I think it’s a couple of things. Obviously, all of this begins at home. If you’re a child growing up in a home where you’re not being stimulated, where you’re not hearing enough words…we know that 85 percent of brain development happens in the first two years. If you show up at school and you don’t know how to write your name, you don’t know your colors, you don’t know your numbers, you are significantly behind other kids that know all those things. This is not an issue that is just limited to one group. There is no school that you can go to across Mecklenburg County where you don’t have these same challenges. Some of this has to do, obviously, with segregation and resources and what happens in schools, but it also has to do with what happens to families and the kind of support they have.
Q. What is Read Charlotte going to look like on the ground? What are we going to see?

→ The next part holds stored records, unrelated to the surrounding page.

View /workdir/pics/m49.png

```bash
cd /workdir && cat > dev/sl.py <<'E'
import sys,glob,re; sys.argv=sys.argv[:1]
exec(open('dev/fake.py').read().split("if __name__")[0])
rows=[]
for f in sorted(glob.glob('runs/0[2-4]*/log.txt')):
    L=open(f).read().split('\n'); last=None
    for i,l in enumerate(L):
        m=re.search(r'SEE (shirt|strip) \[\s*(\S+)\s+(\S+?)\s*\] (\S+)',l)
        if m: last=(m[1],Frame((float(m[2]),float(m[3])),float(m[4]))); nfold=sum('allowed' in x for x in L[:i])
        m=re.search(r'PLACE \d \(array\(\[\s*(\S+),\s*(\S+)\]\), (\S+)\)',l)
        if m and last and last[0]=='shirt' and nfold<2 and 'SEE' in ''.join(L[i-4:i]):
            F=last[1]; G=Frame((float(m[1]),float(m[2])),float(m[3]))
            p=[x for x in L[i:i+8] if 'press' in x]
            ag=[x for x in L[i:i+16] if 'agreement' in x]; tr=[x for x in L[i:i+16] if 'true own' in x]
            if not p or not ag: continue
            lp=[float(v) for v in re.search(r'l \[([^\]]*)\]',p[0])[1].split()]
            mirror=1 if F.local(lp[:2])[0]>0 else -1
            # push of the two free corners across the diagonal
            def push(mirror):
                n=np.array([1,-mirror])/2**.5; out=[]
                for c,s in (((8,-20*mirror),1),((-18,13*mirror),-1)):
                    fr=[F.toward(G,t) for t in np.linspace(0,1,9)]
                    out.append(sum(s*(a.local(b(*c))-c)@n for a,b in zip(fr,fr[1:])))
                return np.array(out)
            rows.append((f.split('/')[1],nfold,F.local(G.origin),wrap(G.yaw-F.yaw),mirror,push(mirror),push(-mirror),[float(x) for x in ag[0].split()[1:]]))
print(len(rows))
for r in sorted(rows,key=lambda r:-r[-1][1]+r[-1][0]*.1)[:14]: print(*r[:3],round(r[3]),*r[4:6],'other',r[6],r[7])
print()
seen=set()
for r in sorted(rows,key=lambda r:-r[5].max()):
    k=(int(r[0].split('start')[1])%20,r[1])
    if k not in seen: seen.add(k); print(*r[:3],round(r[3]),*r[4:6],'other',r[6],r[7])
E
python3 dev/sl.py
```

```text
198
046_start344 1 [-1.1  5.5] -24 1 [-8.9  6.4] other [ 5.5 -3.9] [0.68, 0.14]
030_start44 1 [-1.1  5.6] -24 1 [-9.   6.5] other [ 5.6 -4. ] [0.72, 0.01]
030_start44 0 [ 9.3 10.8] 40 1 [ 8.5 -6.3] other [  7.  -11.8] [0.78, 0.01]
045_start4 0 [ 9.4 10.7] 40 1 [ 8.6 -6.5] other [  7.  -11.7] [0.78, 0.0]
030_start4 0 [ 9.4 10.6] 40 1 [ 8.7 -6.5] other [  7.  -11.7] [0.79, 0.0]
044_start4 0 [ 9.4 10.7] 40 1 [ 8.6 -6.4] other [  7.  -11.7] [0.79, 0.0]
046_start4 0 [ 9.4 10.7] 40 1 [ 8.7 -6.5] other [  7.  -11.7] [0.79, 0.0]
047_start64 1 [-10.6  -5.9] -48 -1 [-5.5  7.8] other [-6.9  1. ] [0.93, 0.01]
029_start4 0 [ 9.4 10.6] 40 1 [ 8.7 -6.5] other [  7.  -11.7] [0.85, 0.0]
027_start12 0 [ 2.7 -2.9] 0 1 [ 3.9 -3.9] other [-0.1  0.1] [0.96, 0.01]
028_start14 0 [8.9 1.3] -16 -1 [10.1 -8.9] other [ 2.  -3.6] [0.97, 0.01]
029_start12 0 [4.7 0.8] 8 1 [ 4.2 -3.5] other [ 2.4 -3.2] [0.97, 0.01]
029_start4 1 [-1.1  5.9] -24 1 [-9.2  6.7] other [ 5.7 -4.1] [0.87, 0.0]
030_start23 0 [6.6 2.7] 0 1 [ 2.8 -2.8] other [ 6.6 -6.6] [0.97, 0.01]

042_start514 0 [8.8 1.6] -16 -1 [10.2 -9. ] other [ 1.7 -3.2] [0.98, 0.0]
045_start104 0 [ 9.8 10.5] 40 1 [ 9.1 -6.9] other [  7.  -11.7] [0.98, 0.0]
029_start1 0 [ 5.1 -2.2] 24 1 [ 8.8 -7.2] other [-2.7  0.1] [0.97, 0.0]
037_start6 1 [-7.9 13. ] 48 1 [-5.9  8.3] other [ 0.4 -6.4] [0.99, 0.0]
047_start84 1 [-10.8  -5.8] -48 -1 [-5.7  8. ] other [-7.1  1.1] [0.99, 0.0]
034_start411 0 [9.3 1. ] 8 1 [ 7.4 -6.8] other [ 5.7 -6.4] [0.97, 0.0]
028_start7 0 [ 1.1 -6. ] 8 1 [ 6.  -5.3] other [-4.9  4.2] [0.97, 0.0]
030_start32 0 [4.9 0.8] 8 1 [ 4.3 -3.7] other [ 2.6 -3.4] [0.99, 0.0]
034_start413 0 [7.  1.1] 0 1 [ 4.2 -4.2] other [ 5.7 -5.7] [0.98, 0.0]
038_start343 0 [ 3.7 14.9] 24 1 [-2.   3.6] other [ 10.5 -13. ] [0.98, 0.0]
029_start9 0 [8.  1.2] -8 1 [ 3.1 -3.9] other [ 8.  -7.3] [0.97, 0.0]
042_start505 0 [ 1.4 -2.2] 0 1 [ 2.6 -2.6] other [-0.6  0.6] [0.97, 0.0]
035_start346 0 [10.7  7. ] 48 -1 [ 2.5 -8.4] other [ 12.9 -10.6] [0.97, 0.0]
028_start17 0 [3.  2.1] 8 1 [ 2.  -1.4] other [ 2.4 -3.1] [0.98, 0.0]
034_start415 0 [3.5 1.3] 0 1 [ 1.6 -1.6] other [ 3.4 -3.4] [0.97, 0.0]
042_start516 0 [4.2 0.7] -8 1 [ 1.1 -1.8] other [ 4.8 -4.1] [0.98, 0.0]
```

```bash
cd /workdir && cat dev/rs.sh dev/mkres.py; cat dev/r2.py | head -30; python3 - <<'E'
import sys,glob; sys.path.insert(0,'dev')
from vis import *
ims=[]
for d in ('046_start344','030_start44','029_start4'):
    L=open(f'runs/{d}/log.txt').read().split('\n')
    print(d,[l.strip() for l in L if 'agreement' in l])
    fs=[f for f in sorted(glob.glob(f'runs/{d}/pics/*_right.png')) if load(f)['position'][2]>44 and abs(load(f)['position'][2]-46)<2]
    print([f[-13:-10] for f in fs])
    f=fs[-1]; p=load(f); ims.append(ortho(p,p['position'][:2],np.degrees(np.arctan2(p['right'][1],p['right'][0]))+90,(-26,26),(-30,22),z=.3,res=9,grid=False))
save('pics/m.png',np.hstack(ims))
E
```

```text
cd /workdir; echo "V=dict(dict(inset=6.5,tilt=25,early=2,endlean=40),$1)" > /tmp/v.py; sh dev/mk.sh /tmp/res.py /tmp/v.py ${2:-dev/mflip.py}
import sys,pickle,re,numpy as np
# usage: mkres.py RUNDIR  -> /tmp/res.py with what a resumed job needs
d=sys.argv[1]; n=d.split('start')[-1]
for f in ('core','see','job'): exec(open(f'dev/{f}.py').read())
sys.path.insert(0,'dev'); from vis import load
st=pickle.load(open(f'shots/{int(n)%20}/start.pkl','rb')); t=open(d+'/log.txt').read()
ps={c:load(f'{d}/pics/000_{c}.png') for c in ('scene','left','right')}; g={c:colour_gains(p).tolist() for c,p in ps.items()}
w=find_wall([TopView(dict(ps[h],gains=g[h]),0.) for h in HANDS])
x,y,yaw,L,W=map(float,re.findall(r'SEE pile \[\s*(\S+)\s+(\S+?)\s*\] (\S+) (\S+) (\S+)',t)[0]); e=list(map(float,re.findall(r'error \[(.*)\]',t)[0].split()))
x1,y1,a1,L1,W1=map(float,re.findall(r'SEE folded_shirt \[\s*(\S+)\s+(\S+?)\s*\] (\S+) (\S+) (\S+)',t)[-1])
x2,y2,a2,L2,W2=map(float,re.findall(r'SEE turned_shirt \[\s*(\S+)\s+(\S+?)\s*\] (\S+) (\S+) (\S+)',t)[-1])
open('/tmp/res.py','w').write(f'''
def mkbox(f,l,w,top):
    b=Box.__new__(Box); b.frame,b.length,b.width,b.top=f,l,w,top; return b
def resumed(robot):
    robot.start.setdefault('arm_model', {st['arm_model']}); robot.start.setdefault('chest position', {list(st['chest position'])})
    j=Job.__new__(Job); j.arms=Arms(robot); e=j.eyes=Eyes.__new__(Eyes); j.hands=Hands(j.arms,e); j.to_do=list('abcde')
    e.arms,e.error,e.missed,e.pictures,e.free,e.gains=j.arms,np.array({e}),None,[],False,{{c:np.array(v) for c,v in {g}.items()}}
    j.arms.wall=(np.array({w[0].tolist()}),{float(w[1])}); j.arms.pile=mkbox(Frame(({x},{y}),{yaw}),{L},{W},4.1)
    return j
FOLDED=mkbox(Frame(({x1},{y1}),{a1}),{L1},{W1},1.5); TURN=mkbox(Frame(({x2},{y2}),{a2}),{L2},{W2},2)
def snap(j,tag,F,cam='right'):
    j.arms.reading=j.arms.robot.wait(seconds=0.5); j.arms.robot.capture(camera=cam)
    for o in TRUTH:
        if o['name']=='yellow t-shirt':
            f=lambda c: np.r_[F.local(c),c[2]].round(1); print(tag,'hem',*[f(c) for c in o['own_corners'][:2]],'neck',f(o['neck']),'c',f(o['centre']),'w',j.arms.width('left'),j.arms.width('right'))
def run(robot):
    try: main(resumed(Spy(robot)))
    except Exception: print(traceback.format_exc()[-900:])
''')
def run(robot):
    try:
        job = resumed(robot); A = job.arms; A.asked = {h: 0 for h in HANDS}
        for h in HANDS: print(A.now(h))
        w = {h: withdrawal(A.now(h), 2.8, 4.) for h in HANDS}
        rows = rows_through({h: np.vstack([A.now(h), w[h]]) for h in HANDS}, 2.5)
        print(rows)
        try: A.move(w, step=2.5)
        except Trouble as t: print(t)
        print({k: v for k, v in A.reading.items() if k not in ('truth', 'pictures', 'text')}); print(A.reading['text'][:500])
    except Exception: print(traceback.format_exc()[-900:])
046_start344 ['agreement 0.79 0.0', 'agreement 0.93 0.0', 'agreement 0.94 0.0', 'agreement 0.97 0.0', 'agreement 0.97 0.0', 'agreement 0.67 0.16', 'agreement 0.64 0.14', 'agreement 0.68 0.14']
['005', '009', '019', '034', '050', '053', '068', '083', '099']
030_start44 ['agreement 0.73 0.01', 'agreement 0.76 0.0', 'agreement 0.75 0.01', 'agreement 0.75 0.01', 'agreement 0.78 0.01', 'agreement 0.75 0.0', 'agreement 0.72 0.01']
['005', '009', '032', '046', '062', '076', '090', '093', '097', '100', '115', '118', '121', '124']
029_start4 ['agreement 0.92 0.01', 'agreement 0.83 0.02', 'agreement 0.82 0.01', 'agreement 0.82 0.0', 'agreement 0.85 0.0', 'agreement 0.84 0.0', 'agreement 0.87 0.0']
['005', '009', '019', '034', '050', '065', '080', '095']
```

I think first of all, you are going to see a lot of active partnerships and a very intentional approach to collaboration. Read Charlotte does not run programs, so the programming, the intervention, the connections with kids’ families will happen though partners and partnerships like Charlotte-Mecklenburg Schools and like a number of the other agencies that are working with kids and families. I think a significant part of the work is going to be about aligning the activities from various groups, from birth all the way through third grade.
Q. How are you going to get the community involved? One of the more common complaints I hear is that programs such as this often are too top-down and never truly involve the people most affected.
Actually, I had two conversations about this last week… I’m intentionally interested in understanding the answer to the question ‘why?’ Why is it that we see reading proficiency at such low levels in certain communities? The only way you get that is by talking with children and families and understanding their lived experiences around literacy and not assuming that you understand what the barriers are. The biggest mistake you can make is assuming that you understand what the problems are and what the solutions are without talking to the people who are actually living it. At the end of the day, I want this to be something that, when people talk about Read Charlotte, they talk about ‘we’ and ‘us.’ If it’s ‘they’ and ‘them’ then we will have failed.
Q. Are we going to see you in the community?
You absolutely will see me in the community. One of the biggest challenges is that I haven’t figured out how to clone myself yet. But most definitely, out in the community, out in the schools.
Q. Finally, what do you think of Charlotte? What’s your initial impression?
I love it. I’m going to confess — when I first came to interview, I had no idea I’d be coming to Charlotte. I was in the middle of multiple search processes. We actually shut one down in Chicago. And so I had one that was in Portland. So we were kind of on a Portland-Oregon track. But I was so impressed by the (Charlotte) people and so impressed by what I saw and what I heard, I walked away from more money in Portland to come here to Charlotte, because I think this is a tremendous community. It’s beautiful. The people are incredibly friendly, and I think there is just tremendous opportunity here.
BIO
MUNRO RICHARDSON
Family: Wife, three daughters
Previous Employment: Spent several years in Kansas City, Mo., co-founding Internet start-up companies in the education arena.
Also worked at: Greater Kansas City Community Foundation and Ewing Marion Kauffman Foundation
Education: BA, University of Kansas; masters, Harvard University and Oxford University; Ph.D., University of Illinois.
Interesting facts: Rhodes Scholar, speaks Mandarin Chinese.